Fun facts: She has 31 pairs of cowboy boots, and all the schools she attended had blue and gold for colors.

More about her: she was one of six children (with two sisters and one brother now deceased). She was born in Slab Fork, W.Va., reared in Beckley, and graduated from Florida's Howard Academy. She had a brief first marriage, and a stint as a country singer and comedian.

She returned to Beckley with her 2-year-old daughter, Florence, then graduated from Bluefield State College with a B.S. in secondary education.

"Then I went to Alaska to teach; I opened the first school for Georgetown, Alaska. Alaska even sent me a ticket, and paid for my eventual Master's [in special education, University of Alaska, Fairbanks]. I didn't know there was a 20-men-to-1-woman ratio!" she laughed.

There she met and married Ethan Harper. They raised Florence -- later a brilliant musician and Air Force linguist -- who quickly picked up Russian words: "Russia owned that territory for a long time, so [the language] mixed with five native tribes'," Maxine explained. "I taught children of our Cold War radar/missile site-civilians."

Later, teaching in New York state was "a shock! Teachers were respected in Alaska. Seems the child is always right in the Lower 48." She and Ethan lived in Roanoke for more than 12 years before moving to the county in 2001 -- to a house she had noticed eight years earlier, first thinking it a mirage of their Alaskan home.

"I loved the sassafras here, like my daddy used to break pieces of for all us kids."

Ethan died in November 2003, just nine months after his leukemia diagnosis. Maxine -- and Don Gato -- had tended him. She's still grateful to neighbors Joanie and Mark Saunders, who sometimes helped her with Ethan at 2 a.m.

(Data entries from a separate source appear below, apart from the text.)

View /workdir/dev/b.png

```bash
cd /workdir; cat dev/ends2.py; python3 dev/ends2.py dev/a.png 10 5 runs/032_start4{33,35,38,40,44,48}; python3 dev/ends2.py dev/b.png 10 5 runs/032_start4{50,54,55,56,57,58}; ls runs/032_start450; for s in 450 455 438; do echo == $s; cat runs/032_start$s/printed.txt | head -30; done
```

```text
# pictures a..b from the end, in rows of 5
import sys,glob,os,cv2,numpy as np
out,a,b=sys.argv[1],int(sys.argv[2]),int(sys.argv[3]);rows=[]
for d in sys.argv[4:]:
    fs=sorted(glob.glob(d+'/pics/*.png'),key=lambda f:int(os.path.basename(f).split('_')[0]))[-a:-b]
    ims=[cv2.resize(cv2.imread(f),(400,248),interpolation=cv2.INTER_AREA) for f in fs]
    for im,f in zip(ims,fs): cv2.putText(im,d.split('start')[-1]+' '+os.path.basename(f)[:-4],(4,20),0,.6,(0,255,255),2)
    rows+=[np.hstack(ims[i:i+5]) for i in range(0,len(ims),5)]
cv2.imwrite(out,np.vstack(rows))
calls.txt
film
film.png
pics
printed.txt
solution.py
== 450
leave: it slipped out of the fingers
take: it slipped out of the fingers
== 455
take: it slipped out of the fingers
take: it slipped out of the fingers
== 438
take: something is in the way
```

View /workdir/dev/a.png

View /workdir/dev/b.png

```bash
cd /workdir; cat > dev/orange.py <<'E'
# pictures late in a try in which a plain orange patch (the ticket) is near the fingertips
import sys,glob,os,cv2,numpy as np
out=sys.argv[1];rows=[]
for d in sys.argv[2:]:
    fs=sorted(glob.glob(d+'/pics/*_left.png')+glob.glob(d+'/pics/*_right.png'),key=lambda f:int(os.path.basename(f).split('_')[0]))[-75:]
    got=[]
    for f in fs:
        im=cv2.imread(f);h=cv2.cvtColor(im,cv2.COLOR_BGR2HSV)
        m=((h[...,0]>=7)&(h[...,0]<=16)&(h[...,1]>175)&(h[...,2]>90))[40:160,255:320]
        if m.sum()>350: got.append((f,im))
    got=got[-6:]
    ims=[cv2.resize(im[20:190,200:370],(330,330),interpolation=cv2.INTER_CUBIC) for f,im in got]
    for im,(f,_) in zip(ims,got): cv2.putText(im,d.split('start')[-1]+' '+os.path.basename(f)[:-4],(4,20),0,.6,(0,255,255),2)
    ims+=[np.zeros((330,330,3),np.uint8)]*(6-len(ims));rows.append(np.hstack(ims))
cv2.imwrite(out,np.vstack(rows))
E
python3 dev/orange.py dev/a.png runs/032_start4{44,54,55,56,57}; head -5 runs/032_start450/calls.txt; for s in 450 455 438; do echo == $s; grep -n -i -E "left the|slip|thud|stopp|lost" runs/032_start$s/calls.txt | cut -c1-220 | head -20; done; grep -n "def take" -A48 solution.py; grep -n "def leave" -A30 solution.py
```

Her dad's diagnosis had prompted Florence Harper, now 50, to move to Roanoke from Florida. Salem's Veterans Affairs Medical Center gives "good care" to her injuries from a serious car wreck, said Maxine about her daughter. Maxine's sister, Florence Mather, 86, lives in Salem.

Oh, then there's "Little Brother," as Maxine still calls Bill Withers, 69. Yes, the "Lean on Me" singer has been known to "sneak in and out of town from California," she said. "And he is still quite generous to me." Someone she can lean on -- just as her daughter, husband, students and Don Gato have leaned on her.